Artist: Thomas C. Corner, Oil on Canvas
Edward Nathaniel Brush was an American
physician and a renown editor of medical and psychiatric journals. He was born
in Erie County, New York, and attended public and private schools. He entered
the Department of Medicine of the University of Buffalo, where he graduated in
1874. In 1871, while still in residency, he began working under the famous
physician, Dr. Julius Miner, professor of Surgery, and owner of The Buffalo
Journal of Medicine and Surgery.
After receiving his medical degree,
Brush opened a private practice in the city of Buffalo, New York. While there
he served as editor for 'The Buffalo Journal of Medicine and Surgery' from 1874
to 1878, and published four articles in this medical journal. He lectured on
the subject of electro-therapeutics at the University of Buffalo Medical School
from 1877 to 1879, and was also a visiting physician at the Sisters of Charity
Hospital in Buffalo at that same time. In 1878, he accepted the position of
assistant physician at the Utica State Hospital, and practiced inpatient psychiatry
there until 1884. At the time, Utica State Hospital owned and published
The American Journal of
Insanity, with John Gray, as its editor. While employed with
Utica, Brush became associate editor of the journal.
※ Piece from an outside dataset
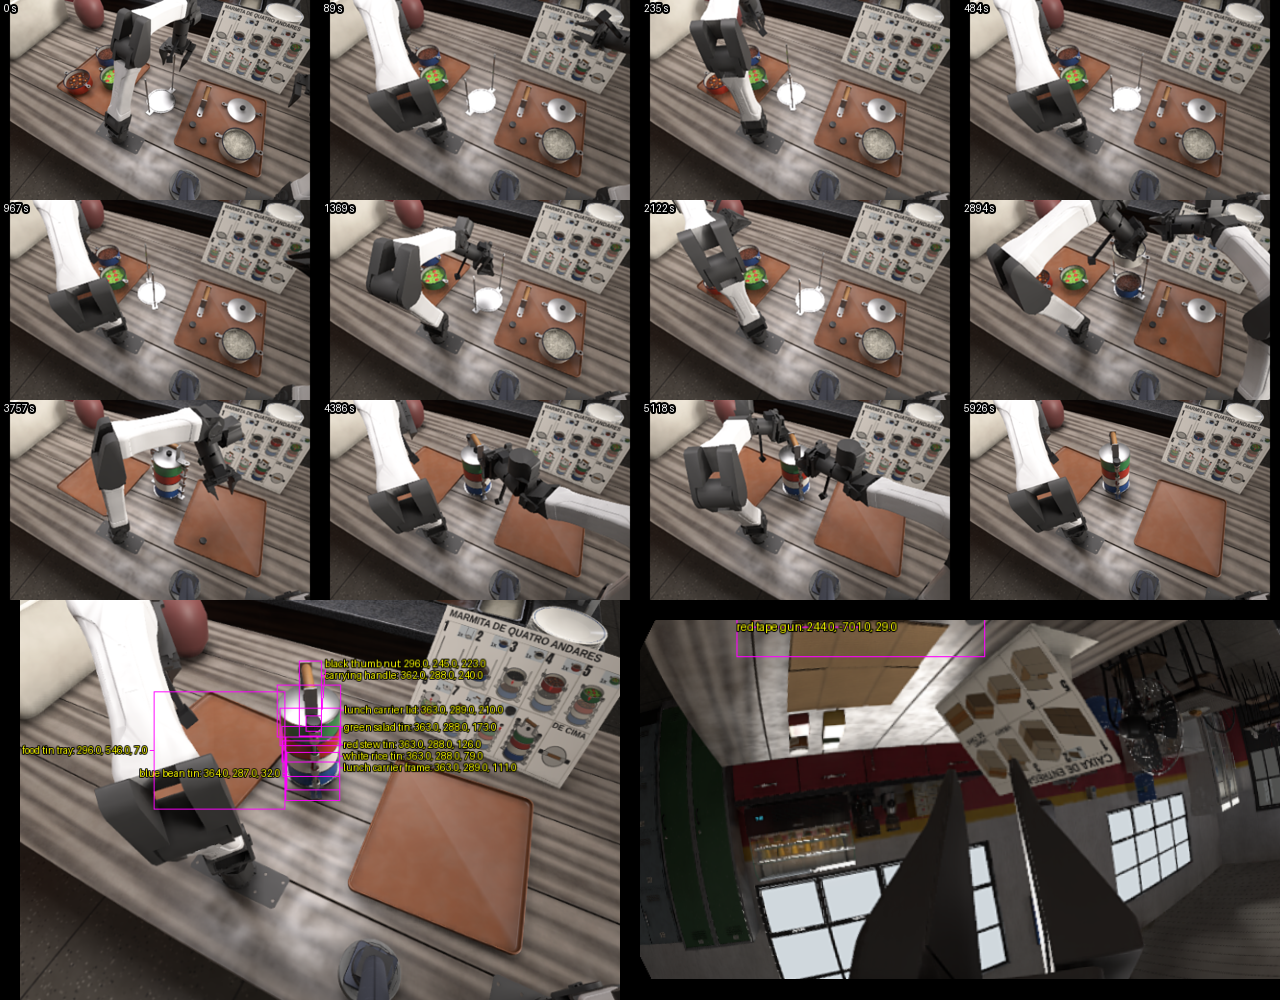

In 1884, his former colleague at
Utica, John Chapin, was called to the Institute of the Pennsylvania Hospital in Philadelphia
to become physician-in-chief of the Department of the Insane. Chapin invited
Brush to join him in Philadelphia as his assistant physician, and Brush
graciously accepted the offer. There he worked for two years under Dr. Chaplin,
all the while he continued working with the editorial board of The American Journal of
Insanity. Sheppard-Pratt Hospital, a private mental hospital in Baltimore, Maryland, opened in
1891, and Brush accepted the job as new physician-in-chief of the facility. He
stayed there until his retirement from formal practice in 1920. Also during
this time he resumed his academic work, and was a professor of psychiatry at
the College of Physicians and Surgeons in Baltimore, from 1899 to 1915. He
continued to serve on the editorial Board and as editor of The American Journal
of Insanity, which became The American Journal of Psychiatry in 1921 when it was
bought by the American Psychiatric Association (APA).
Brush was active in psychiatric and
mental health activities throughout his professional life. His editorial
positions gave him a window on psychiatric activities in the country. He was
influential among psychiatric and lay groups. He joined the American
Neurological Association in 1890. He served as President of the Baltimore Medical
Society in 1908, and the Medical Chirurgical Society of Maryland in 1904-1905.
He was an honorary member of the Medico-Psychological Association of Great
Britain and Ireland, an honorary member of the Société Royale de Médecine
Mentale de Belgique, and was a Foreign Associate member of the Société
Médico-Psychologique in Paris. He sat as President of the American Psychiatric Association from 1915 to 1916.
In 1908, Dr. Brush donated all of the bricks for the facade of the new building, according to an article in the Maryland Medical Journal, Volume 34, No. 5.
At the annual meeting of the American Psychiatric Association (APA) in 1921, Dr. Brush, moved
that Benjamin Rush's picture should become the emblem of the Association, which had
just recently changed its name. The APA has maintained that same portrait of
Rush since that time.
In 1932, at the 40th meeting of the
American Psychiatric Association, the annual dinner honored Brush on his 80th
birthday. He was presented with a vellum scroll of appreciation for his 41
years on the editorial board The American Journal of Psychiatry, serving as
Editor in Chief for 23 years. After his retirement from Sheppard-Pratt
Hospital, Brush remained in Baltimore until his death from pneumonia in 1933.